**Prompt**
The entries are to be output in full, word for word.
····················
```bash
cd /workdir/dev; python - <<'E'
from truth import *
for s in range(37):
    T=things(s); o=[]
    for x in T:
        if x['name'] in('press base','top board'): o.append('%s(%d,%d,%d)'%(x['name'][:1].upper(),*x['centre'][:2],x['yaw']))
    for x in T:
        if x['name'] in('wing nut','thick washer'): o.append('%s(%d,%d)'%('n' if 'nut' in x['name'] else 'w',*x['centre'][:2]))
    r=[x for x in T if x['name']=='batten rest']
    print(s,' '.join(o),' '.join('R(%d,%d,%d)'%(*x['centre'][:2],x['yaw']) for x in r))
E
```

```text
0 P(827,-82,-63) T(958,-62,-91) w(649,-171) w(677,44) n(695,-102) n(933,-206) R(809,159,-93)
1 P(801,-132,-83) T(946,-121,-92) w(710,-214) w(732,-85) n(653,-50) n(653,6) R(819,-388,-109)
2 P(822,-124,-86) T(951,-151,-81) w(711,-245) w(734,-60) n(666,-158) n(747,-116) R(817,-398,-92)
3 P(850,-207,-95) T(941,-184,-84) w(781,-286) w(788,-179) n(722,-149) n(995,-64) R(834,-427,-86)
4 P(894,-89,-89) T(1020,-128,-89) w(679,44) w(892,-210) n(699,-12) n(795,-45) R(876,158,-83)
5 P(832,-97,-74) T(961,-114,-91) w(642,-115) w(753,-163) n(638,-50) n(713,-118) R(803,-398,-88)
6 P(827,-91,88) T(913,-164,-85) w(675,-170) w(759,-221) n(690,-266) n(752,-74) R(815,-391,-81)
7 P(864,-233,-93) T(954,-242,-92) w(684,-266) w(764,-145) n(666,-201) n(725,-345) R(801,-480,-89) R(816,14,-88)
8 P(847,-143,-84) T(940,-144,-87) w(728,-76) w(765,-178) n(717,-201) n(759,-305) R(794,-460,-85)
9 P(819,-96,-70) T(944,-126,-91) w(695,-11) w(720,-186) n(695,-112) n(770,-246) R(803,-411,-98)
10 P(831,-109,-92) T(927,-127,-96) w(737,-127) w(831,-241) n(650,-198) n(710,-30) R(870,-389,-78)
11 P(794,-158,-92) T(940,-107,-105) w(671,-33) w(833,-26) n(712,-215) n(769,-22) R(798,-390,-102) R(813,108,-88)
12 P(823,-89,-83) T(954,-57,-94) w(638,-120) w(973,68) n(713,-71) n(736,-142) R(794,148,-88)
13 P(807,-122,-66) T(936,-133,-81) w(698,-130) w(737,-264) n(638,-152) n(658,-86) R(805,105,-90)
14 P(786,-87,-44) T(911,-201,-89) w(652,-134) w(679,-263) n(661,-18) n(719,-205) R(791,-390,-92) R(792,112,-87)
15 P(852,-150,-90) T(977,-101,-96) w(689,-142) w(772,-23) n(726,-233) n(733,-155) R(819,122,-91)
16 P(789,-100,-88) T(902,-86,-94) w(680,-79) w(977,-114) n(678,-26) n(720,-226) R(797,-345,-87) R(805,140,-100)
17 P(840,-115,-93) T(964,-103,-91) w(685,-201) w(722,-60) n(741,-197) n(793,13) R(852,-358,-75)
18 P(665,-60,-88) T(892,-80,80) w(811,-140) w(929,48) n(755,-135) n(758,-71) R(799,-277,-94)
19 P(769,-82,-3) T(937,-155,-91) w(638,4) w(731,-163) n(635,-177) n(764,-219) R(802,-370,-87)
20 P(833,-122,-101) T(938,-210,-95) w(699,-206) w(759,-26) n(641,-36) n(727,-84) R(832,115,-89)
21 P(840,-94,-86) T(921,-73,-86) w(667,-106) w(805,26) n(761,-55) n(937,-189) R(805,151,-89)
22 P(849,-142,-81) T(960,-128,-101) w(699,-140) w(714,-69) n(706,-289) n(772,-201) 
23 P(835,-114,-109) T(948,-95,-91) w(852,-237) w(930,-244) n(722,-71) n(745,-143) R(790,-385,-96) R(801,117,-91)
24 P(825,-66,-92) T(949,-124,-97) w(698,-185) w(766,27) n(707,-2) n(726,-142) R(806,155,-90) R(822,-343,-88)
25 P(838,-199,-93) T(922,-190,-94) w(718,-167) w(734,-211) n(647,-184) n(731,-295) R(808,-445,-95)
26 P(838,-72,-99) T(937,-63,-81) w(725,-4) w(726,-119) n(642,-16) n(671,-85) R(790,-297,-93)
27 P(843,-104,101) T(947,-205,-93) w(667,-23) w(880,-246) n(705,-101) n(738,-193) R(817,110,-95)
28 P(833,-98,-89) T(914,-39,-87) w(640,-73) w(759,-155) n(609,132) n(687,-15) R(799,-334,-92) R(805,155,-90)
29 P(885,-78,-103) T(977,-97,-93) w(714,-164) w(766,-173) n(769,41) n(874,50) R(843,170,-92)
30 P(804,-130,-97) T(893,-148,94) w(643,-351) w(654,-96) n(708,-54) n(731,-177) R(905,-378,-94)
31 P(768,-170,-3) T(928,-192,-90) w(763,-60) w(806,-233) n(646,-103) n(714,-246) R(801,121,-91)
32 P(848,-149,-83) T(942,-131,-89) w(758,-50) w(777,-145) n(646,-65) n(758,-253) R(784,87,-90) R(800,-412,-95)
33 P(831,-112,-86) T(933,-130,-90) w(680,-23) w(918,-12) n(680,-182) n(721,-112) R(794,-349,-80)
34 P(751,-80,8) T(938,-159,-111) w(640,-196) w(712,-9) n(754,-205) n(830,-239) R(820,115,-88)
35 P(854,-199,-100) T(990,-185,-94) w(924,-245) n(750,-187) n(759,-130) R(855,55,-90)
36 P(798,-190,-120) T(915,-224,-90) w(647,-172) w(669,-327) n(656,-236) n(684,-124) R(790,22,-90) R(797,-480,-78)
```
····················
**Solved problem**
```bash
cd /workdir/dev; python - <<'E'
from truth import *
for s in range(37):
    T=things(s); o=[]
    for x in T:
        if x['name'] in('press base','top board'): o.append('%s(%d,%d,%d)'%(x['name'][:1].upper(),*x['centre'][:2],x['yaw']))
    for x in T:
        if x['name'] in('wing nut','thick washer'): o.append('%s(%d,%d)'%('n' if 'nut' in x['name'] else 'w',*x['centre'][:2]))
    r=[x for x in T if x['name']=='batten rest']
    print(s,' '.join(o),' '.join('R(%d,%d,%d)'%(*x['centre'][:2],x['yaw']) for x in r))
E
```

```text
0 P(827,-82,-63) T(958,-62,-91) w(649,-171) w(677,44) n(695,-102) n(933,-206) R(809,159,-93)
1 P(801,-132,-83) T(946,-121,-92) w(710,-214) w(732,-85) n(653,-50) n(653,6) R(819,-388,-109)
2 P(822,-124,-86) T(951,-151,-81) w(711,-245) w(734,-60) n(666,-158) n(747,-116) R(817,-398,-92)
3 P(850,-207,-95) T(941,-184,-84) w(781,-286) w(788,-179) n(722,-149) n(995,-64) R(834,-427,-86)
4 P(894,-89,-89) T(1020,-128,-89) w(679,44) w(892,-210) n(699,-12) n(795,-45) R(876,158,-83)
5 P(832,-97,-74) T(961,-114,-91) w(642,-115) w(753,-163) n(638,-50) n(713,-118) R(803,-398,-88)
6 P(827,-91,88) T(913,-164,-85) w(675,-170) w(759,-221) n(690,-266) n(752,-74) R(815,-391,-81)
7 P(864,-233,-93) T(954,-242,-92) w(684,-266) w(764,-145) n(666,-201) n(725,-345) R(801,-480,-89) R(816,14,-88)
8 P(847,-143,-84) T(940,-144,-87) w(728,-76) w(765,-178) n(717,-201) n(759,-305) R(794,-460,-85)
9 P(819,-96,-70) T(944,-126,-91) w(695,-11) w(720,-186) n(695,-112) n(770,-246) R(803,-411,-98)
10 P(831,-109,-92) T(927,-127,-96) w(737,-127) w(831,-241) n(650,-198) n(710,-30) R(870,-389,-78)
11 P(794,-158,-92) T(940,-107,-105) w(671,-33) w(833,-26) n(712,-215) n(769,-22) R(798,-390,-102) R(813,108,-88)
12 P(823,-89,-83) T(954,-57,-94) w(638,-120) w(973,68) n(713,-71) n(736,-142) R(794,148,-88)
13 P(807,-122,-66) T(936,-133,-81) w(698,-130) w(737,-264) n(638,-152) n(658,-86) R(805,105,-90)
14 P(786,-87,-44) T(911,-201,-89) w(652,-134) w(679,-263) n(661,-18) n(719,-205) R(791,-390,-92) R(792,112,-87)
15 P(852,-150,-90) T(977,-101,-96) w(689,-142) w(772,-23) n(726,-233) n(733,-155) R(819,122,-91)
16 P(789,-100,-88) T(902,-86,-94) w(680,-79) w(977,-114) n(678,-26) n(720,-226) R(797,-345,-87) R(805,140,-100)
17 P(840,-115,-93) T(964,-103,-91) w(685,-201) w(722,-60) n(741,-197) n(793,13) R(852,-358,-75)
18 P(665,-60,-88) T(892,-80,80) w(811,-140) w(929,48) n(755,-135) n(758,-71) R(799,-277,-94)
19 P(769,-82,-3) T(937,-155,-91) w(638,4) w(731,-163) n(635,-177) n(764,-219) R(802,-370,-87)
20 P(833,-122,-101) T(938,-210,-95) w(699,-206) w(759,-26) n(641,-36) n(727,-84) R(832,115,-89)
21 P(840,-94,-86) T(921,-73,-86) w(667,-106) w(805,26) n(761,-55) n(937,-189) R(805,151,-89)
22 P(849,-142,-81) T(960,-128,-101) w(699,-140) w(714,-69) n(706,-289) n(772,-201) 
23 P(835,-114,-109) T(948,-95,-91) w(852,-237) w(930,-244) n(722,-71) n(745,-143) R(790,-385,-96) R(801,117,-91)
24 P(825,-66,-92) T(949,-124,-97) w(698,-185) w(766,27) n(707,-2) n(726,-142) R(806,155,-90) R(822,-343,-88)
25 P(838,-199,-93) T(922,-190,-94) w(718,-167) w(734,-211) n(647,-184) n(731,-295) R(808,-445,-95)
26 P(838,-72,-99) T(937,-63,-81) w(725,-4) w(726,-119) n(642,-16) n(671,-85) R(790,-297,-93)
27 P(843,-104,101) T(947,-205,-93) w(667,-23) w(880,-246) n(705,-101) n(738,-193) R(817,110,-95)
28 P(833,-98,-89) T(914,-39,-87) w(640,-73) w(759,-155) n(609,132) n(687,-15) R(799,-334,-92) R(805,155,-90)
29 P(885,-78,-103) T(977,-97,-93) w(714,-164) w(766,-173) n(769,41) n(874,50) R(843,170,-92)
30 P(804,-130,-97) T(893,-148,94) w(643,-351) w(654,-96) n(708,-54) n(731,-177) R(905,-378,-94)
31 P(768,-170,-3) T(928,-192,-90) w(763,-60) w(806,-233) n(646,-103) n(714,-246) R(801,121,-91)
32 P(848,-149,-83) T(942,-131,-89) w(758,-50) w(777,-145) n(646,-65) n(758,-253) R(784,87,-90) R(800,-412,-95)
33 P(831,-112,-86) T(933,-130,-90) w(680,-23) w(918,-12) n(680,-182) n(721,-112) R(794,-349,-80)
34 P(751,-80,8) T(938,-159,-111) w(640,-196) w(712,-9) n(754,-205) n(830,-239) R(820,115,-88)
35 P(854,-199,-100) T(990,-185,-94) w(924,-245) n(750,-187) n(759,-130) R(855,55,-90)
36 P(798,-190,-120) T(915,-224,-90) w(647,-172) w(669,-327) n(656,-236) n(684,-124) R(790,22,-90) R(797,-480,-78)
```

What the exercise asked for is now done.